As an example, the hydrogen compressor disclosed by P.M. Golben and MJ. Rosso ⁵ includes six compression elements arranged in two groups, each of which being thermally coupled to its own heat supply / removal accessory, wherein the metal hydride beds of the compression elements within each group are based on three different hydrogen storage alloys giving the associated metal hydrides different thermal stabilities. The gas distributing system which is based on check valves, is made in a manner that allows multistage operation of the compressor, whereby the heated metal hydride bed characterized by higher thermal stability of the associated metal hydride feeds the cooled metal hydride bed characterized by lower thermal stability of the associated metal hydride, with higher pressure hydrogen.

With this approach it is possible to achieve a higher compression ratio PH/P _| _ using a narrow temperature range (T _H - T _L ), but, at the same time, it has a more complicated design and lower reliability than a single-stage hydrogen compressor. This is due to the large number of check valves, the malfunction of which may result in back flow of hydrogen and disruption of the compressor's operation. Moreover, as shown by thermodynamic analysis ⁶ , the efficiency of multistage metal hydride hydrogen compressors is lower than that of single-stage compressors.

• The methods and accessories for heat supply / removal.

The most commonly used method of supplying heat Q _H at a higher temperature T _H to a metal hydride bed to stimulate hydrogen desorption therefrom at a higher pressure P _H comprises the use of a heat transfer fluid, such as hot water, which is passed through a heat exchanger located in a metal hydride container and being in thermal contact with a metal hydride bed. Similarly, the removal of heat Q _L at a lower temperature T _L from a metal hydride bed, providing absorption of low- pressure (P _| _) hydrogen therein, is achieved by the use of a heat transfer fluid (i.e., cold water), which is passed through the same heat exchanger. In particular, such a method is utilized in the above-mentioned hydrogen circulation pump by J. J. ReMIy, A.Holtz and R. H. Wiswal ² , and hydrogen compressor by P.M. Golben and MJ. Rosso, Jr ⁵ , etc.

For the methods mentioned above, the rate of heat supply or removal dQ/dt to / from a metal hydride bed is determined by Newton's law of cooling ⁷ to be proportional to the difference between the available temperature T' _H or T' _L of the heat transfer fluid, and the temperature T _H or T _L of the metal hydride bed, required to produce high- pressure hydrogen desorption and low-pressure hydrogen absorption. This means that when the temperature of the metal hydride bed approaches the temperature of the heat transfer fluid, the rate of heat supply / removal which is the driving force of hydrogen discharge / charge, decreases dramatically, resulting in loss of productivity.

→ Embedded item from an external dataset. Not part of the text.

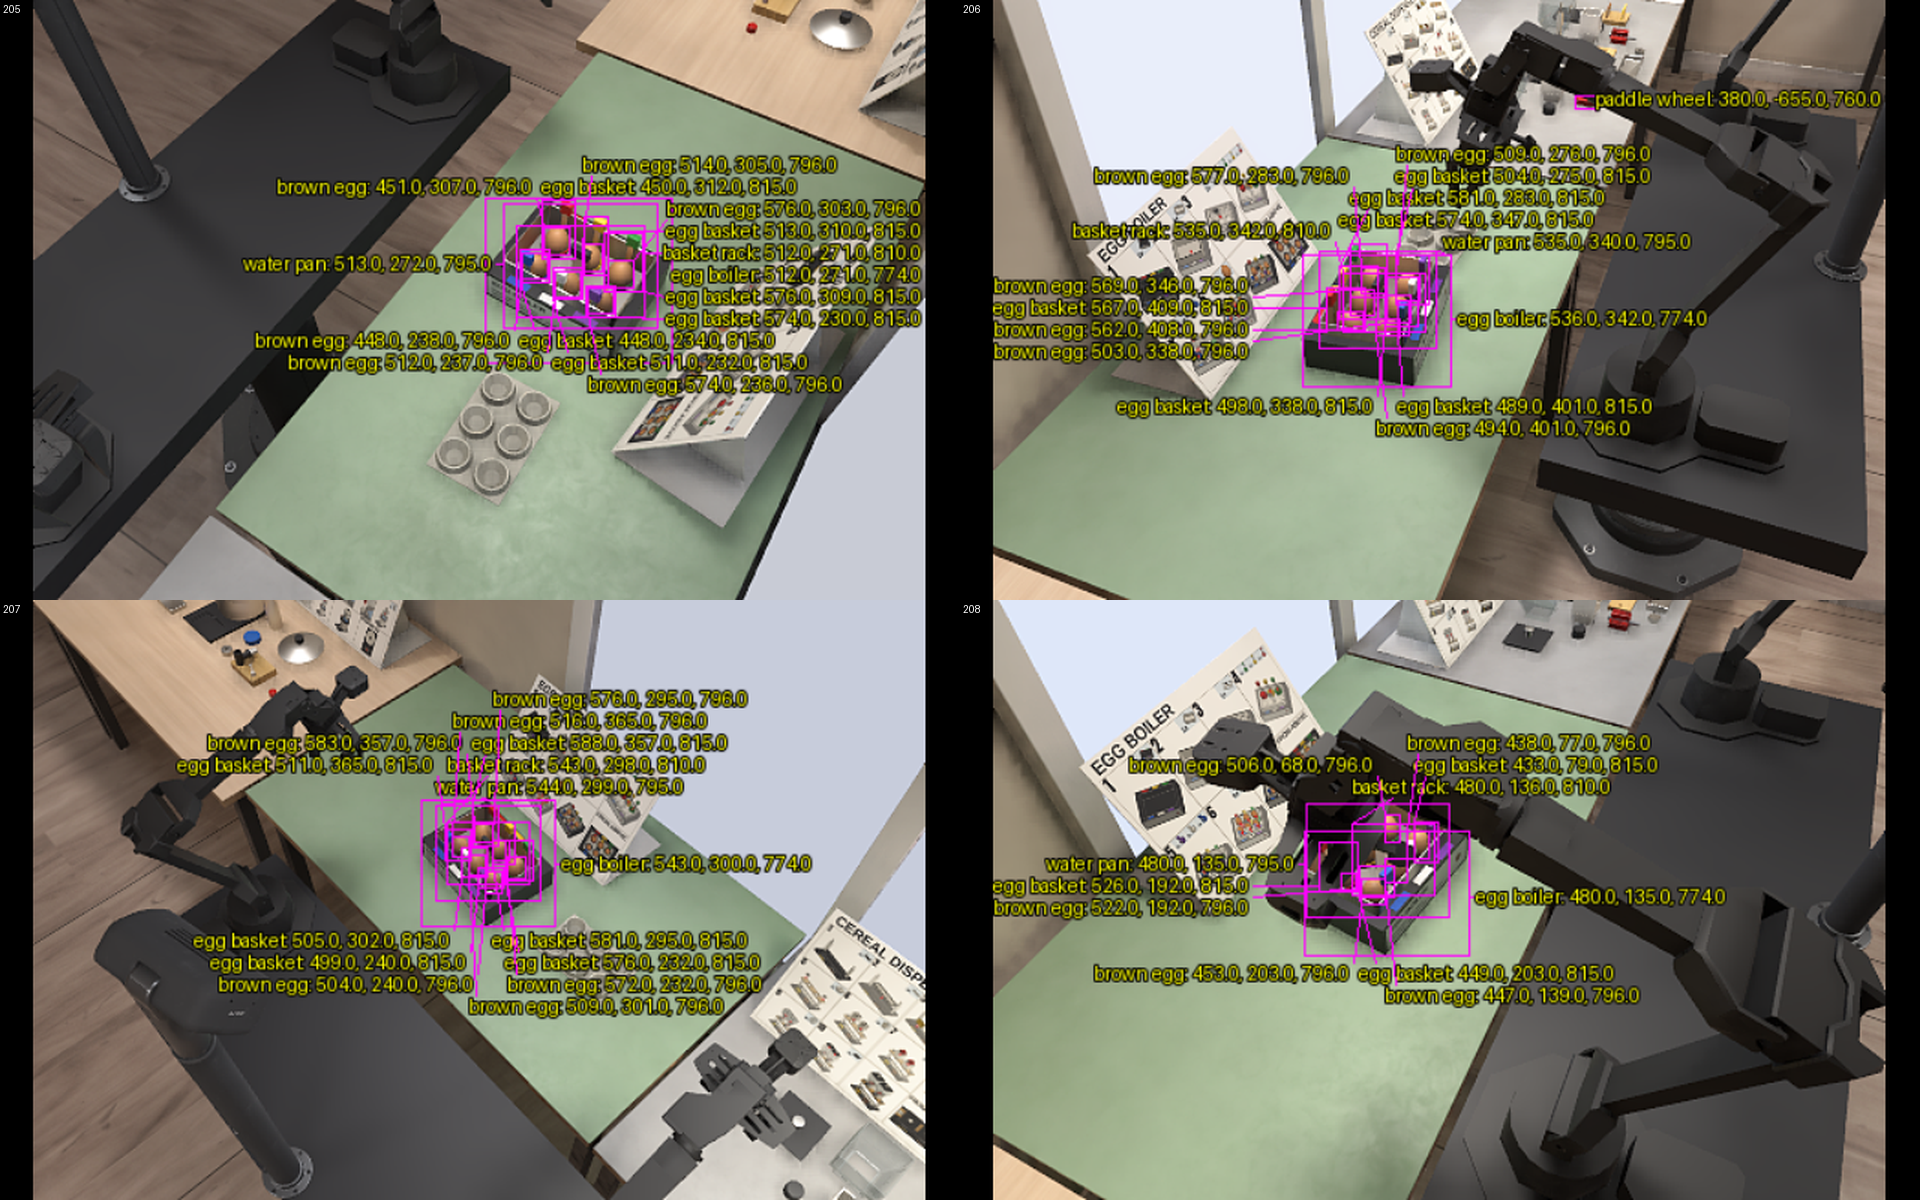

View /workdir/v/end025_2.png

To increase the productivity of a metal hydride hydrogen compressor in high-pressure discharge mode, one possibility is to use electric heating to generate a forced high- temperature heat supply to the metal hydride bed. One example is the hydrogen com- pressor patented by P.M. Golben ⁴ , where a metal hydride container comprises a built-in electric heater and a cooling jacket for passing a coolant to provide low- temperature heat removal from the metal hydride bed. Another example is an industrial-scale metal hydride hydrogen compressor (P _L =3 ... 5 bar, P _H = 150 bar, productivity: 10 m ³ /h) described by Yu. F. Shmal'ko et al. ⁸ , where metal hydride containers are heated by built-in electric heaters and externally cooled by forced air convection. Since convective cooling is still used for this kind of engineering, such techniques are characterized by a sharp decrease in productivity when the temperature of the metal hydride bed T _L that is required for low-pressure (P _L ) hydrogen absorption, approaches the available temperature T' _L of a coolant.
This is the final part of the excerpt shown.